Знаешь, что понял? Ад не отковыривается. Сколько не орудуй ногтем, не наполняй нашего брата светом мужеложества, звон цепей всё равно продолжает звучать в его залах. Революционер скатывается в канаву, и оттуда удивлённо моргает на мировую несправедливость. Рано или поздно небо всё равно зарубцовывается, домой возвращается пьяный отец — нос красный, хуй синий, а ты выбирай: старый вождь, новый вождь, или сразу антидепрессанты? 

Ассортимент утопий обнищал, и все про то, как либо одичать, либо прикинуться добрейшим человеком. Не есть мясо зверя. Не носить его мех.

Семена свободы впиваются в сирийскую землю, и тут же прорастают гроздьями Oculus Rift. Давай бомбить цисгендерный патриархат! Белый хуй — это свастика. Отрежем и заживём. Ответом на сексуальные домогательства становятся домогательства к сексу. "В 1987-м он пошутил на конференции про член!".

Хуже всех – посетители опер. Не далеко от них ушли завсегдатаи галерей: все эти сытые люди в прикольных оправах, заигрывающие с нашей дикостью.

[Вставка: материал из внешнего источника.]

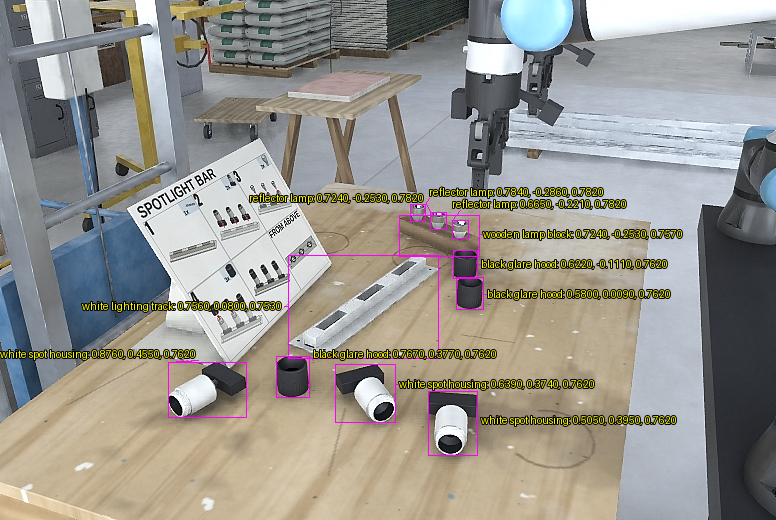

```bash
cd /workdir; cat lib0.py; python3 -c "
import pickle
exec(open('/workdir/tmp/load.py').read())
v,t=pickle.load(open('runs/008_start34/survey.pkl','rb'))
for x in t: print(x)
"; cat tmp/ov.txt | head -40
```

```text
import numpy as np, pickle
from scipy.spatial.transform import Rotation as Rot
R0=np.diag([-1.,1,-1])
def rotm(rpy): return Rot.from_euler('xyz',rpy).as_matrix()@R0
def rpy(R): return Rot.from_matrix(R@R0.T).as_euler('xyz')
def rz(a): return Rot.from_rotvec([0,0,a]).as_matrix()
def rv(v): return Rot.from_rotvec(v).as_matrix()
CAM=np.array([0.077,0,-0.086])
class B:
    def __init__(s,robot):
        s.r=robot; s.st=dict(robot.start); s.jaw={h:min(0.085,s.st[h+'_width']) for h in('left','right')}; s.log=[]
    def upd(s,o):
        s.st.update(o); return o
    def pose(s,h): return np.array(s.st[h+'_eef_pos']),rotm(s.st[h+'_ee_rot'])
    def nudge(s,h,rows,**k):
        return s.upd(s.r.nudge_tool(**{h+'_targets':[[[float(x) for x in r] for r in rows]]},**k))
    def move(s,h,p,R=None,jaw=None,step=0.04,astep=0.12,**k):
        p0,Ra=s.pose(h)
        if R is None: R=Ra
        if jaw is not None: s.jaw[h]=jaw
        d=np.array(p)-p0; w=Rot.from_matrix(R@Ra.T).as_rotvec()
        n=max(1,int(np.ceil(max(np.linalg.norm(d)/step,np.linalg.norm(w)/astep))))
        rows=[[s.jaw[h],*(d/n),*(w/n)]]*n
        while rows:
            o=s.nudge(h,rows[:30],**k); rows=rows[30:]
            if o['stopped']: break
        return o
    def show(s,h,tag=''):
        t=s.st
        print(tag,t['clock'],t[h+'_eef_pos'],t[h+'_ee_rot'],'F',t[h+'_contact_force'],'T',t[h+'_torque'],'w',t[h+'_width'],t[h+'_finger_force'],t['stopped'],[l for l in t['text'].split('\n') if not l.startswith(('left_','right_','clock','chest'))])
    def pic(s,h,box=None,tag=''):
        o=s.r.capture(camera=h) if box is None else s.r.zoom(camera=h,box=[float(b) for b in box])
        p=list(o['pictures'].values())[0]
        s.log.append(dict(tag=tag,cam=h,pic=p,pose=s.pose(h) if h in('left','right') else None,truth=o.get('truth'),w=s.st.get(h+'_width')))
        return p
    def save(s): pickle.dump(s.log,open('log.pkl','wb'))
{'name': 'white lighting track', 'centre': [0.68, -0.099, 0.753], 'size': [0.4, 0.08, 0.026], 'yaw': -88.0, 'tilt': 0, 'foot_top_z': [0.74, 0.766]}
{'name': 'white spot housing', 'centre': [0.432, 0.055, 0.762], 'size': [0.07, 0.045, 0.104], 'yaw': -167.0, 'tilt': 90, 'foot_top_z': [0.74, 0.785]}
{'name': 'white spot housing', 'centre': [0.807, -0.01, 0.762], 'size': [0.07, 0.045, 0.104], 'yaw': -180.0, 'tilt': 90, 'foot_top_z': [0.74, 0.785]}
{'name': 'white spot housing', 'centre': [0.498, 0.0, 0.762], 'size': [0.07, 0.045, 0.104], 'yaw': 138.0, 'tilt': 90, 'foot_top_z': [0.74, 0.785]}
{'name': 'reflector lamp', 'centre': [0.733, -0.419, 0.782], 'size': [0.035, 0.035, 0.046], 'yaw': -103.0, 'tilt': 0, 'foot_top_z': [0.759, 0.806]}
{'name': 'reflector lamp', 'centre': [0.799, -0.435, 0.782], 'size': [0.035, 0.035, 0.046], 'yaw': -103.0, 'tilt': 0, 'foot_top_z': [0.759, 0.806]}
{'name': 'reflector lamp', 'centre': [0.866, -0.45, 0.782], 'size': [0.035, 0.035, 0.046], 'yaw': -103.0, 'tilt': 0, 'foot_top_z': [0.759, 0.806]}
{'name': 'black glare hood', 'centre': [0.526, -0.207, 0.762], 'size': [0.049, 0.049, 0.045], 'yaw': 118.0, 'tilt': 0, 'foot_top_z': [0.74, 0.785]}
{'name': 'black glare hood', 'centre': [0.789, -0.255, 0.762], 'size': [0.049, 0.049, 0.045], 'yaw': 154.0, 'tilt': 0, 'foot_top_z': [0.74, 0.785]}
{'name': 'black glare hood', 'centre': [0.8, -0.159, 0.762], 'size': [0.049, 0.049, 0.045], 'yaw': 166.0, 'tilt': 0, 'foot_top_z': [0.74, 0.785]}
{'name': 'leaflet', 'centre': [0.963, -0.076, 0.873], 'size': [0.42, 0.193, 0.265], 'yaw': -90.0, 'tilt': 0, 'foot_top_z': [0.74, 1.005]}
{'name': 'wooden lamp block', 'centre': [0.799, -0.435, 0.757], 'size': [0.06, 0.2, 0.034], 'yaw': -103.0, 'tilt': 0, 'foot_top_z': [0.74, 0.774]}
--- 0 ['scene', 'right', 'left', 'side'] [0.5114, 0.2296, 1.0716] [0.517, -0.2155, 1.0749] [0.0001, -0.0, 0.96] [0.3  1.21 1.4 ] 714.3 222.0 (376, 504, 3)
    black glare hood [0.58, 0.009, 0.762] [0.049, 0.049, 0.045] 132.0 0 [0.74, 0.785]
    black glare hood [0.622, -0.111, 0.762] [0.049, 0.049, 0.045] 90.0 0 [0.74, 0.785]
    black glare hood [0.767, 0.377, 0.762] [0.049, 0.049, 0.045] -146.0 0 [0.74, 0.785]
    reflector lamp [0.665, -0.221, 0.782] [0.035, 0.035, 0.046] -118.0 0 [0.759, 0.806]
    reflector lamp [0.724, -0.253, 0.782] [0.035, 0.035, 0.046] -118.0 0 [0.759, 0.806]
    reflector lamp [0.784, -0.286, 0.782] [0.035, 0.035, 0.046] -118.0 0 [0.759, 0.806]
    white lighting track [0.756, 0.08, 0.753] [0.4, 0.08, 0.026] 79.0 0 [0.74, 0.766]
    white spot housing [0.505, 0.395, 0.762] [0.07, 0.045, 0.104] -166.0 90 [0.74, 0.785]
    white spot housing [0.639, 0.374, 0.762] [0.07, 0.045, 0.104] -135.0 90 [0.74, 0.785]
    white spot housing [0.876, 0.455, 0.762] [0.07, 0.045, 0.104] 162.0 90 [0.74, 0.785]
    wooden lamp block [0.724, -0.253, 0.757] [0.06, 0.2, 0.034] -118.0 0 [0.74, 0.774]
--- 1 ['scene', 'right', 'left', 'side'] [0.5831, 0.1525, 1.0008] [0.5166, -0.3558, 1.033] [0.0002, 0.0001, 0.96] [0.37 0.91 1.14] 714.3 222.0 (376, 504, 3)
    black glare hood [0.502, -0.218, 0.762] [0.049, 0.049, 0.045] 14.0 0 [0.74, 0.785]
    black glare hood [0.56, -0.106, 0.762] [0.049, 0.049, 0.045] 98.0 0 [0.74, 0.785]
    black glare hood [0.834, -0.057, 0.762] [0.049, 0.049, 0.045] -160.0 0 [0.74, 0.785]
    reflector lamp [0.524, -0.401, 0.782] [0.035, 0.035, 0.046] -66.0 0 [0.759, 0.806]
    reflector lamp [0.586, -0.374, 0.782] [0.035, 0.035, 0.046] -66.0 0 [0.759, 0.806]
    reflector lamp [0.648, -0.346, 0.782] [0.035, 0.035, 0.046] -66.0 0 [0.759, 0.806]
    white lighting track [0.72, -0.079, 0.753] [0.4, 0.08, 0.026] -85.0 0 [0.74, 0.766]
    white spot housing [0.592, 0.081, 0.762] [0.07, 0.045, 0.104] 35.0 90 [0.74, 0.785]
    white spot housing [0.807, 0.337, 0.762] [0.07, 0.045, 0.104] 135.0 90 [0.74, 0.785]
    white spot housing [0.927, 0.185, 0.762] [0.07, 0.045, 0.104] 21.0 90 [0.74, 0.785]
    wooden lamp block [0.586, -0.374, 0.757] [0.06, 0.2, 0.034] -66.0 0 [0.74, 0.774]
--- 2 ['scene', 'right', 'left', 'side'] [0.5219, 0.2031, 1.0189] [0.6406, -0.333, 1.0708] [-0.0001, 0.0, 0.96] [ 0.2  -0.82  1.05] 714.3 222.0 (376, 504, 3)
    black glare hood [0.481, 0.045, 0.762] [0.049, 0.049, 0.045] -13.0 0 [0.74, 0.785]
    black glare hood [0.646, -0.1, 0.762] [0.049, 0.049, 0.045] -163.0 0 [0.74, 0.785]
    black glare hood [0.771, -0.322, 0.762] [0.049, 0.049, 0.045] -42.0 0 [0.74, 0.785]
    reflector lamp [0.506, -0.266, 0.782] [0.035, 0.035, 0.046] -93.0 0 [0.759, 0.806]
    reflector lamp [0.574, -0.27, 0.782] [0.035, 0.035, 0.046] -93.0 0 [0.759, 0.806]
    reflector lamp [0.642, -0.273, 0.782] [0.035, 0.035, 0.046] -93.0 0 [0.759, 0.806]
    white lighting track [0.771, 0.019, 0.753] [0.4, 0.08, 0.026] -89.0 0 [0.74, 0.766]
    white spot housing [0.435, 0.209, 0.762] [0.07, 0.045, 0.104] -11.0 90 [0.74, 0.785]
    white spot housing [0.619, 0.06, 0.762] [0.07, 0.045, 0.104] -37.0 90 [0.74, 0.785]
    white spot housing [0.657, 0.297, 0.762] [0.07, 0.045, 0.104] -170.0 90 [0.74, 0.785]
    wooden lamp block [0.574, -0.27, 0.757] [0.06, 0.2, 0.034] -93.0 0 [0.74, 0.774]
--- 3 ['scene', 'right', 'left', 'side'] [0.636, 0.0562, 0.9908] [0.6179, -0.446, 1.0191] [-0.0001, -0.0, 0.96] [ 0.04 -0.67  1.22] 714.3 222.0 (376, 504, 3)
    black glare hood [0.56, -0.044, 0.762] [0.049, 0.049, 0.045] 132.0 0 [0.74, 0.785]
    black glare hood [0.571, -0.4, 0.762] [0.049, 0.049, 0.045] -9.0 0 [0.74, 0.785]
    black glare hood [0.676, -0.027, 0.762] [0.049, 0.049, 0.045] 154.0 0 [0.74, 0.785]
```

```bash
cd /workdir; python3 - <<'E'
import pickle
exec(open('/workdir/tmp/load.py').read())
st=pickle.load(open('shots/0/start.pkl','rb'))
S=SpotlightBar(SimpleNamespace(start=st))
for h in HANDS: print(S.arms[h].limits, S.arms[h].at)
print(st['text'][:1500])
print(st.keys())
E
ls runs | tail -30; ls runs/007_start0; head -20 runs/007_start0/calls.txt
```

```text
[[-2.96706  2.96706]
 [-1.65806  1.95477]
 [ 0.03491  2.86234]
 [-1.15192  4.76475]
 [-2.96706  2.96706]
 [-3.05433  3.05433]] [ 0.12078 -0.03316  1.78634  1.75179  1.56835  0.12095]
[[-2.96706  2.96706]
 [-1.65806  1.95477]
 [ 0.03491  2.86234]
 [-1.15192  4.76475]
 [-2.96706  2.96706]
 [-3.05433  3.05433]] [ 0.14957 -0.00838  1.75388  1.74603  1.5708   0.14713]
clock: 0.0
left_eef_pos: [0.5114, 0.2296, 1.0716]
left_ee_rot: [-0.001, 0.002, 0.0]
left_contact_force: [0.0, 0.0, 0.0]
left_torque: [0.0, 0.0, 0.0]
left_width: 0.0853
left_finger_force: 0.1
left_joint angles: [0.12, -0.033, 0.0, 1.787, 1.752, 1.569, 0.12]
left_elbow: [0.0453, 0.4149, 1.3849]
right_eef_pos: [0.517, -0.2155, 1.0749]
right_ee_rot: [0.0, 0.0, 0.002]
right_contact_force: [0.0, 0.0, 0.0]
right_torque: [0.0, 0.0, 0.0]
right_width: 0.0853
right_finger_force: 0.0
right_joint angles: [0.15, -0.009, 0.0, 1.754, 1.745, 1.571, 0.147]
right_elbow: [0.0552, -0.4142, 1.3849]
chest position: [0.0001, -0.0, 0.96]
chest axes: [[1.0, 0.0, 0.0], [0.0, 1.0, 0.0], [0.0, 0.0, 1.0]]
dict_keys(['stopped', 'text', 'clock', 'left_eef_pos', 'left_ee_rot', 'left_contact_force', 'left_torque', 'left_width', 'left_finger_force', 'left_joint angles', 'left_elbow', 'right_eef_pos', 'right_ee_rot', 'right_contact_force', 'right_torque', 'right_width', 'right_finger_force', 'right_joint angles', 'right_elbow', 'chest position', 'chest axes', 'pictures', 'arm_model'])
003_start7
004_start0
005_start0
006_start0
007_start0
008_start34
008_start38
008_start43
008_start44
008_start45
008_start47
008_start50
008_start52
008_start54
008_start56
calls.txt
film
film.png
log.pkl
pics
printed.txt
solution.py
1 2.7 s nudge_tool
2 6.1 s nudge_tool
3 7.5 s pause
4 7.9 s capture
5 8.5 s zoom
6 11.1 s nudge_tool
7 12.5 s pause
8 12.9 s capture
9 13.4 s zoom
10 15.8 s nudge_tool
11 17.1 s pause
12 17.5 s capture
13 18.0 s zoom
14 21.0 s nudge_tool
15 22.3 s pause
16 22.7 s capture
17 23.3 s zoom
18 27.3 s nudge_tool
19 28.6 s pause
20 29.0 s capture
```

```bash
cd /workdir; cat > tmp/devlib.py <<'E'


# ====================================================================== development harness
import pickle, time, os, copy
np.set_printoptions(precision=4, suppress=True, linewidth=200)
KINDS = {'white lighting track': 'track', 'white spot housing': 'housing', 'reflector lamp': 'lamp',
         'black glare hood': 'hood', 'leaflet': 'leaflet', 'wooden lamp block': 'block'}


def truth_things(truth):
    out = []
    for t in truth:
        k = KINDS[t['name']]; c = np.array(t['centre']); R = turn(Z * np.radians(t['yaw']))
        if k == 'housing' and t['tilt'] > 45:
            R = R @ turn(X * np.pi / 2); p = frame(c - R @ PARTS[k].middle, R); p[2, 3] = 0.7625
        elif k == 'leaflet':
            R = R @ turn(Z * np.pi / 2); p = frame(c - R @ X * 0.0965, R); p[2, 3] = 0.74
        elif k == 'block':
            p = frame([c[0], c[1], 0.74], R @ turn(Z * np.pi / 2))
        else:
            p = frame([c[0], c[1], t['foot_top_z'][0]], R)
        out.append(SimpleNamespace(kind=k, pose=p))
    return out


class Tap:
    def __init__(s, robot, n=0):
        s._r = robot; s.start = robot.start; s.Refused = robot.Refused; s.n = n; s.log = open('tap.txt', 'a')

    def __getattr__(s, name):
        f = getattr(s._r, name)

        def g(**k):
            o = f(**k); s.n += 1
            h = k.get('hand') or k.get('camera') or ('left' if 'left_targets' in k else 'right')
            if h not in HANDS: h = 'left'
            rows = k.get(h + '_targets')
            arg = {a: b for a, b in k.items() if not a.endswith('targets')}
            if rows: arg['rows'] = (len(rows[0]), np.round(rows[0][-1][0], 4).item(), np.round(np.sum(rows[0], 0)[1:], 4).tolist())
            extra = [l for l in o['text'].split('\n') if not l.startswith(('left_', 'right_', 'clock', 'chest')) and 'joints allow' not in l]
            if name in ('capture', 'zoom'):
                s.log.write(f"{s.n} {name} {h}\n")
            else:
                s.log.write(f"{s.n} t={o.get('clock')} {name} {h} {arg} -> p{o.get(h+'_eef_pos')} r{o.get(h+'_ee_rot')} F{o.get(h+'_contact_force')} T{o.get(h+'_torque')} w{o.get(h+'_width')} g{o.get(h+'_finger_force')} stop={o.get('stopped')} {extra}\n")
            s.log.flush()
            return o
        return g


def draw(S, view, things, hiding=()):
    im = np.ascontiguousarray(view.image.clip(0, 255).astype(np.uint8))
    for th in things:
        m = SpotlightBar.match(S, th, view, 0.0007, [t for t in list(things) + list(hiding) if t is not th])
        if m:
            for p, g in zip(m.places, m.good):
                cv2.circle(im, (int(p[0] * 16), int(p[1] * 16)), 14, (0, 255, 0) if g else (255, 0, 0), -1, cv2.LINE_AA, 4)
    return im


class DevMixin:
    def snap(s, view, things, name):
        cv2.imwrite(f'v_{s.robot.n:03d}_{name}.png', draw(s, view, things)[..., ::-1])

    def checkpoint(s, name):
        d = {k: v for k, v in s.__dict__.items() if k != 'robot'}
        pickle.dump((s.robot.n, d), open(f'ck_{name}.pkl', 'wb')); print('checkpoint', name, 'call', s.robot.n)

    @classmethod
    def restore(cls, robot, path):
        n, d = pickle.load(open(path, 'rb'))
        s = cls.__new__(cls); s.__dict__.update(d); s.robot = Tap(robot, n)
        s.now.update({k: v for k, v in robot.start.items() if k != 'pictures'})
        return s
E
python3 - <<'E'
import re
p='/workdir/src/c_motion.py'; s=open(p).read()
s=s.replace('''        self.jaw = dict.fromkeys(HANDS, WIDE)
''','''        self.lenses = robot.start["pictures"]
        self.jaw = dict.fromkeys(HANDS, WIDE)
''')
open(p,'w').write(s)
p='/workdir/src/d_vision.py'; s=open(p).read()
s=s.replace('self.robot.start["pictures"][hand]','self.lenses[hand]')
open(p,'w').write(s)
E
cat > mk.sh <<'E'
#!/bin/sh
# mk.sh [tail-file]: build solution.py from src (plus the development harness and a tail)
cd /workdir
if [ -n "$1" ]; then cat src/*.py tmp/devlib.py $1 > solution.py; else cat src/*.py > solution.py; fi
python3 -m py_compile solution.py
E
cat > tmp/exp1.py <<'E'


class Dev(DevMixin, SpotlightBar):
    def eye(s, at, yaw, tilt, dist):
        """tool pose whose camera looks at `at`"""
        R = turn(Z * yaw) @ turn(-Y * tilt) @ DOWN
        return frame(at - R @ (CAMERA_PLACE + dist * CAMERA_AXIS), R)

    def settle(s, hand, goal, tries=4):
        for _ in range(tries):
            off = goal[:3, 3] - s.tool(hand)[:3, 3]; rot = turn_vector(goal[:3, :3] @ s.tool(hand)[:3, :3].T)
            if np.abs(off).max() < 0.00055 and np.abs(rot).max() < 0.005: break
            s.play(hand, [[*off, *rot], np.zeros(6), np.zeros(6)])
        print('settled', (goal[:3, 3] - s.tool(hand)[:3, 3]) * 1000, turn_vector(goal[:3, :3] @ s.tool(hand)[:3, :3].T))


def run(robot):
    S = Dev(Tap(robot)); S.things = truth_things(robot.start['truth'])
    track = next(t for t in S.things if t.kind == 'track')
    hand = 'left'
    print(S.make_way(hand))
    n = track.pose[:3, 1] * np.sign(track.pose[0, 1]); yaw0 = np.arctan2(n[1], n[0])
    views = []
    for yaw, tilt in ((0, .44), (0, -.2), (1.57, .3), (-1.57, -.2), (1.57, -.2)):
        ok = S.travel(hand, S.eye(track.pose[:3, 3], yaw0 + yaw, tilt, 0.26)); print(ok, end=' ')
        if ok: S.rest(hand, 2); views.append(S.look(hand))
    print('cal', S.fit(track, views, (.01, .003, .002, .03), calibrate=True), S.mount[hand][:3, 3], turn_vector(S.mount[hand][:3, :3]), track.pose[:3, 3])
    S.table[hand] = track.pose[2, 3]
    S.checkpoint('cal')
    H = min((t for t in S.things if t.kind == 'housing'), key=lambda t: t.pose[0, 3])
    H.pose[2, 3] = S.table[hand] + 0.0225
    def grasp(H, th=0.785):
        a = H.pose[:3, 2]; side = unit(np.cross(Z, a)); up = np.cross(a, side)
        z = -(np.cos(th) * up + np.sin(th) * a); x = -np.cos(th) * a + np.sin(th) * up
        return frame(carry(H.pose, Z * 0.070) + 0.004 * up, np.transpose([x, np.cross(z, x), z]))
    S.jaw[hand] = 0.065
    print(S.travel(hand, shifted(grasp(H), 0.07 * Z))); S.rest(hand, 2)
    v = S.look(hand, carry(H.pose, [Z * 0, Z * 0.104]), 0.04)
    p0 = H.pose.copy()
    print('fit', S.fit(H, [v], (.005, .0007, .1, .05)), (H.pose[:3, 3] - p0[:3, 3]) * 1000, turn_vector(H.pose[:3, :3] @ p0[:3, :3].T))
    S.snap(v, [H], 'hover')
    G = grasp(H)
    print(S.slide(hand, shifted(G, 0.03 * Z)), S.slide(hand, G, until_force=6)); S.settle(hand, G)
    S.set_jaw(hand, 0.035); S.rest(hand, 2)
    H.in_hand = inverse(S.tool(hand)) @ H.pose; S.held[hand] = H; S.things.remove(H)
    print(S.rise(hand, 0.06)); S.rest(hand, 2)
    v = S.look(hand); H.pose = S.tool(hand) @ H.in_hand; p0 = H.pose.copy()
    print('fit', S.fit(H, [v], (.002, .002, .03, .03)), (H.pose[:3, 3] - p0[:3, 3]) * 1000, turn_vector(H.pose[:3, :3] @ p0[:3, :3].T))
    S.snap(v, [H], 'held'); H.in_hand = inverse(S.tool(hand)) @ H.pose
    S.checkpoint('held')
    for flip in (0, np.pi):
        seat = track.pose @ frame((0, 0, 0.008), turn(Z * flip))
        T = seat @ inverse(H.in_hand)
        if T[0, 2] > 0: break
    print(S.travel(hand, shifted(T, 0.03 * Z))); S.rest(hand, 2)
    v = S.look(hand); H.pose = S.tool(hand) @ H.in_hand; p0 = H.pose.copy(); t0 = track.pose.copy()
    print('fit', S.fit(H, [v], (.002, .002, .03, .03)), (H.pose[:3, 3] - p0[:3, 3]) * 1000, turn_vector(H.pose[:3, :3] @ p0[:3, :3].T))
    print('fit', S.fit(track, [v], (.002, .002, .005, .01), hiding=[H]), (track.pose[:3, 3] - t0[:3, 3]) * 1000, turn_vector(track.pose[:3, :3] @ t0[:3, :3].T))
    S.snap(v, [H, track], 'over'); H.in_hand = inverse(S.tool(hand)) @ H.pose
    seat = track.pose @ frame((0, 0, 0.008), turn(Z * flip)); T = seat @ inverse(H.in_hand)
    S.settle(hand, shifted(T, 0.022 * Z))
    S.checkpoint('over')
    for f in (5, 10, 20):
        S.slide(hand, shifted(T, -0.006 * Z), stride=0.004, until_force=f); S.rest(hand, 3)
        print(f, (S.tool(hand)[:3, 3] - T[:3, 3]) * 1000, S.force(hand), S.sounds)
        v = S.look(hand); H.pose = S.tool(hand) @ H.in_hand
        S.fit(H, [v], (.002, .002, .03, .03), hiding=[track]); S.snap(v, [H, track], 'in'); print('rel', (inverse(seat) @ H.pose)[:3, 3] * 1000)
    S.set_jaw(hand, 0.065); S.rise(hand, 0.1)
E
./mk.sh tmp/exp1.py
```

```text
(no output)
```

Восточная Европа охуенна там, где её нет: после арт-хауса с красным в лофте за кунстхалле.
Тем временем, справа – ИГИЛ, Ким Чен Ын, и сползающиеся к подножью гнома россияне, слева – пригородная белая лесбиянка, увлечённая левой мыслью на сеансе массажа. Бывает, кажется, что мы уж точно не такие, как все те, откуда мы, и, в общем-то, ничем не отличаемся от белых лесбиянок. Нет, мы не какие-то там африканцы или, чего хуже, арабы. Глядя на Запад, мы видим дом. Кроме того, возможность сообщить всем тем, кто вырваться не смог, что они – грязь из-под ногтей всемирного прогресса. Желаем первым людям первый мир! 

Интеллигентность нашего зверства весьма обаятельна. Но правда в том, что мы – из рычащих. Наша родина – ад, а брат – не Ганс, не Джек, не Франс; наш брат – Хосе, Ахмед, Малик; ещё волки и тигры, пираты, русалки, цыгане и шлюхи. Мы – интернационал проклятых. Наш пантеон богов вмещается в одну Святую Смерть. Пытаясь покончить со всякой шерстью, мы превращаемся в египетских котов – лысых болеющих питомцев, чье качество определяется тем, насколько они милы и покладисты в мире Илона Маска и запрета на женские соски. Бывает, выходит, и белый сэр тебя гладит по чешуе. Урчи, рептилия, но не забудь, что крокодильи сапоги здесь ценятся дороже крокодильих слёз.